As a teenager, I used to sit with my legs propped open with a mirror slightly tilted to see the surroundings of my vagina. My vulva, with its fading colors and distinct black mark right beside my vaginal opening, looks like God wisped the colors of earth together and signed Her name with a dash of black ink. Lips parted, I’d look at the skin overlaying my opening, slightly scrunched up and poking out at places. And I’d wonder if my vulva were normal with its ranging color palette and unique skin canvas. My vulva wasn’t porn star material or really the sexiest piece of anatomy to look at. But she was mine, sculpted in my mother’s womb just for me. And I made a decision to grow to love her, regardless of whether she was “normal” or similar to other women’s vulvas.
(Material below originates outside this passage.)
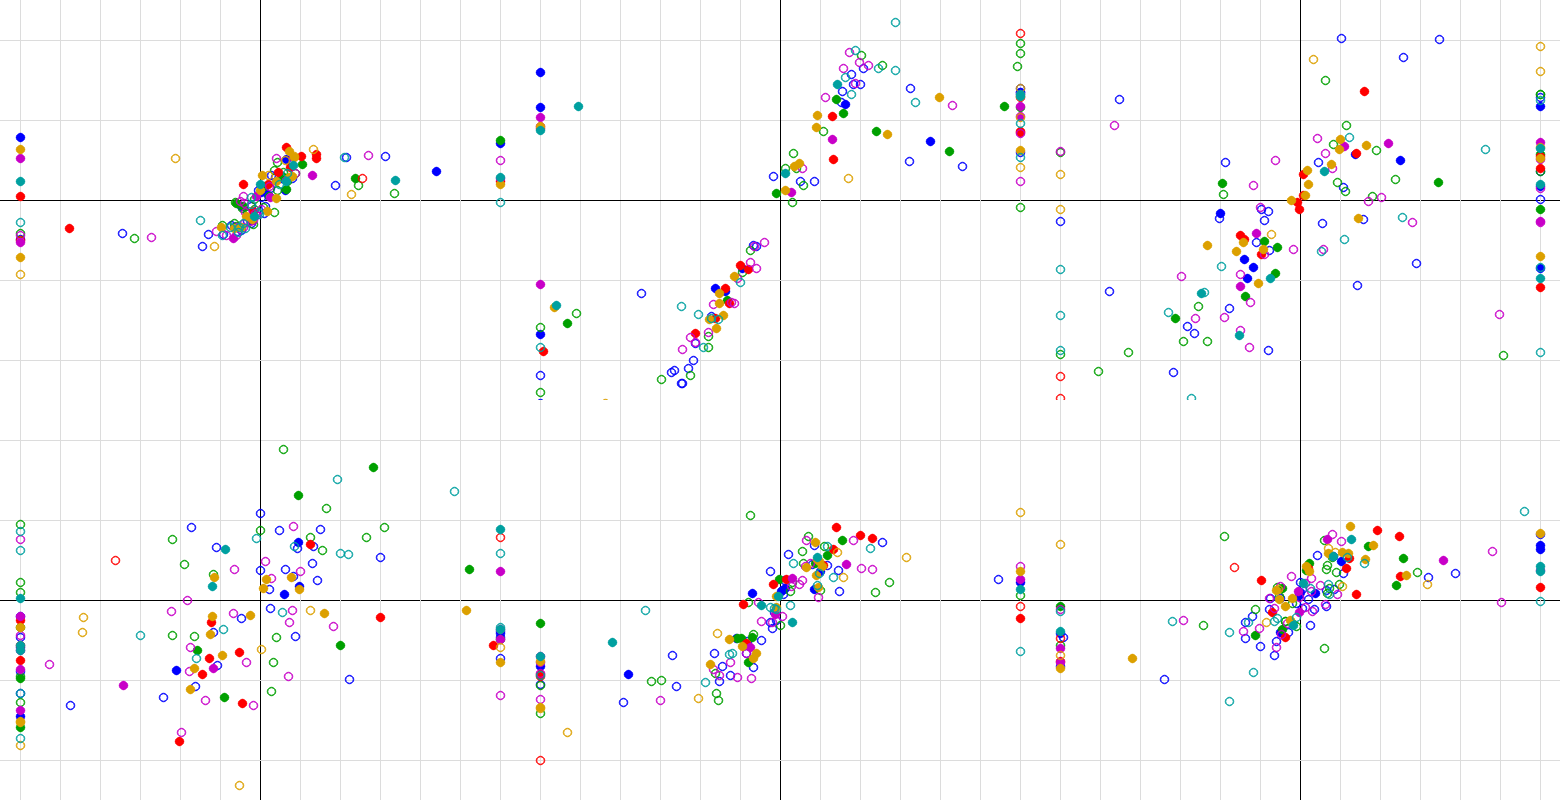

I recognize that many women are scared or uninterested in examining their most intimate lady parts. It’s easier to simply wash and wipe our vaginal areas or spread our legs for our lovers, without personally taking an in depth look. To take our fingers, peel back our layers, and touch ourselves, even just for examination purposes, can feel awkward or sinful. But to carry a body part with you that has the potential to push out life, deliver back-arching pleasure, and serve as a reminder of your womanhood, calls for you to get to know your perfection.

Our vulvas are perfect: lips longer or shorter, openings looser or tighter, and colors darker or lighter. It’s the one piece of anatomy, apart from our breasts, that ties us together as female. And yet, it’s a body part in which no two women look the same. Our vulvas are physical metaphors for the diversity in womanhood, and embracing our individual uniqueness is the challenge that calls for us to stand.

As more women sign up to have plastic surgery done on their vulvas, there are also more women putting aside vulnerability and fighting for us to celebrate our vulvas’ individualities. It’s empowerment that’s not necessarily sexual but rather rooted in body wisdom and self-confidence.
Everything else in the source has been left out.